Türkiye NATO’ya, 18 Şubat 1952’de üye oldu.

Üye olabilmek ve ABD’nin olurunu alabilmek için Kore’ye asker de gönderildi. 1950’de başlatılan Kore savaşına 5803 kişilik bir tugayla…

Ve bu ülkenin yoksul evlatları 10 bin kilometre uzakta telef edildi.

741 ölü, 2147 yaralı, 234 tutsak, 175 kayıp…

Ve ölenlere ‘Kore Şehitleri’ denildi… Kimin için? Emperyalist Amerika için!

Oysaki Türkiye gibi bir ülkenin bir emperyalist saldırı paktında işi olamazdı.

Dönüp, dönüp “ABD, Türkiye’nin stratejik ortağıdır” denildi.

Oysaki Türkiye gibi bir ülke, emperyalist bir süper gücün “stratejik müttefiki” olmazdı…

Ve bu tarihten sonra Türkiye toprakları, NATO adı altında ABD üsleriyle dolduruldu.

Ve bu tarihten sonra Türkiye, artık adı konmamış bir ABD uydusuydu…

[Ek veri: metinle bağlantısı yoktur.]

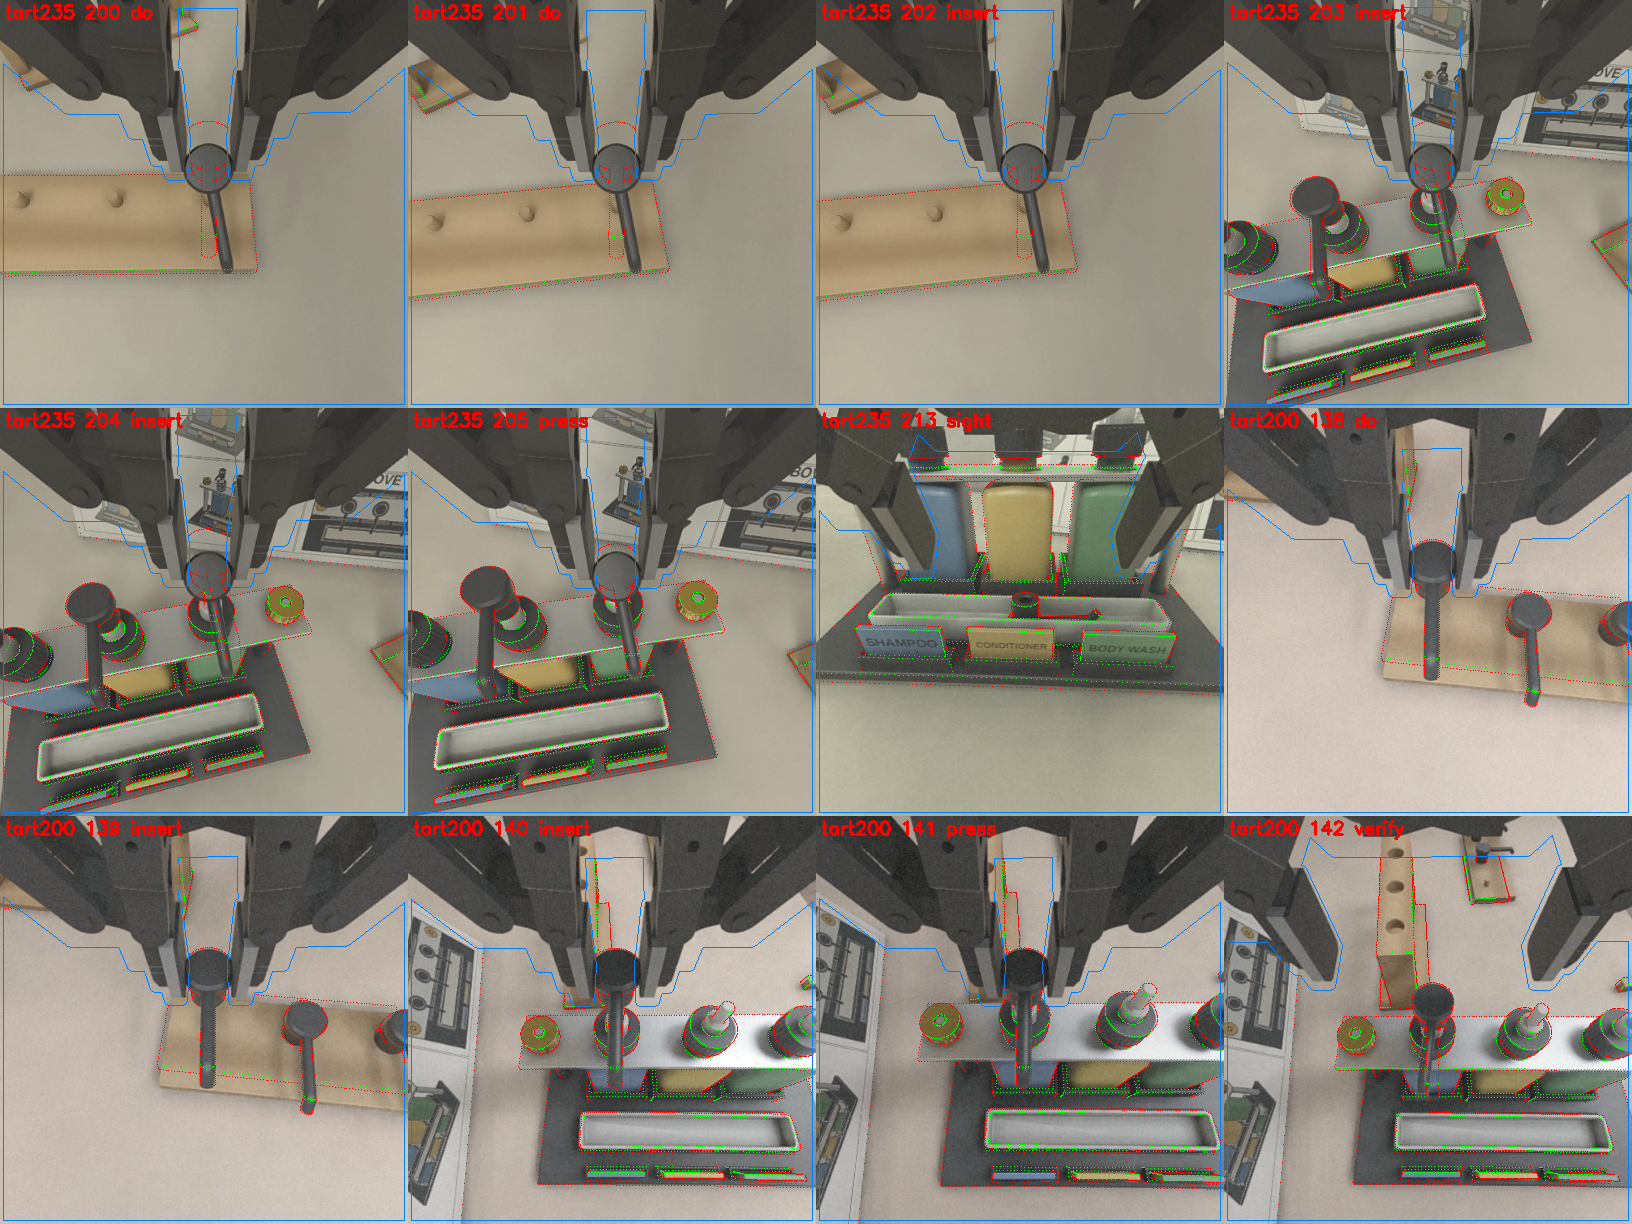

Dış politikası, iç politikası, ekonomi politikası, tarım politikası, eğitim politikası, ulaşım politikasıyla…

Yalnız Türkiye değil, dünyanın birçok ülkesi ya NATO adıyla ya da ABD adıyla askeri üslerle dolduruldu.

Amaç, emperyalist sömürüyü, yağma ve talanı güvence altına almaktı…

Amaç, olası milli uyanışları ve emperyalizme karşı uluslararası dayanışmayı anında boğmaktı…

NATO, genelde emperyalizmin çıkarlarını koruyan, talimatlarını ABD’den alan bir askeri güç olarak kurulmuştu.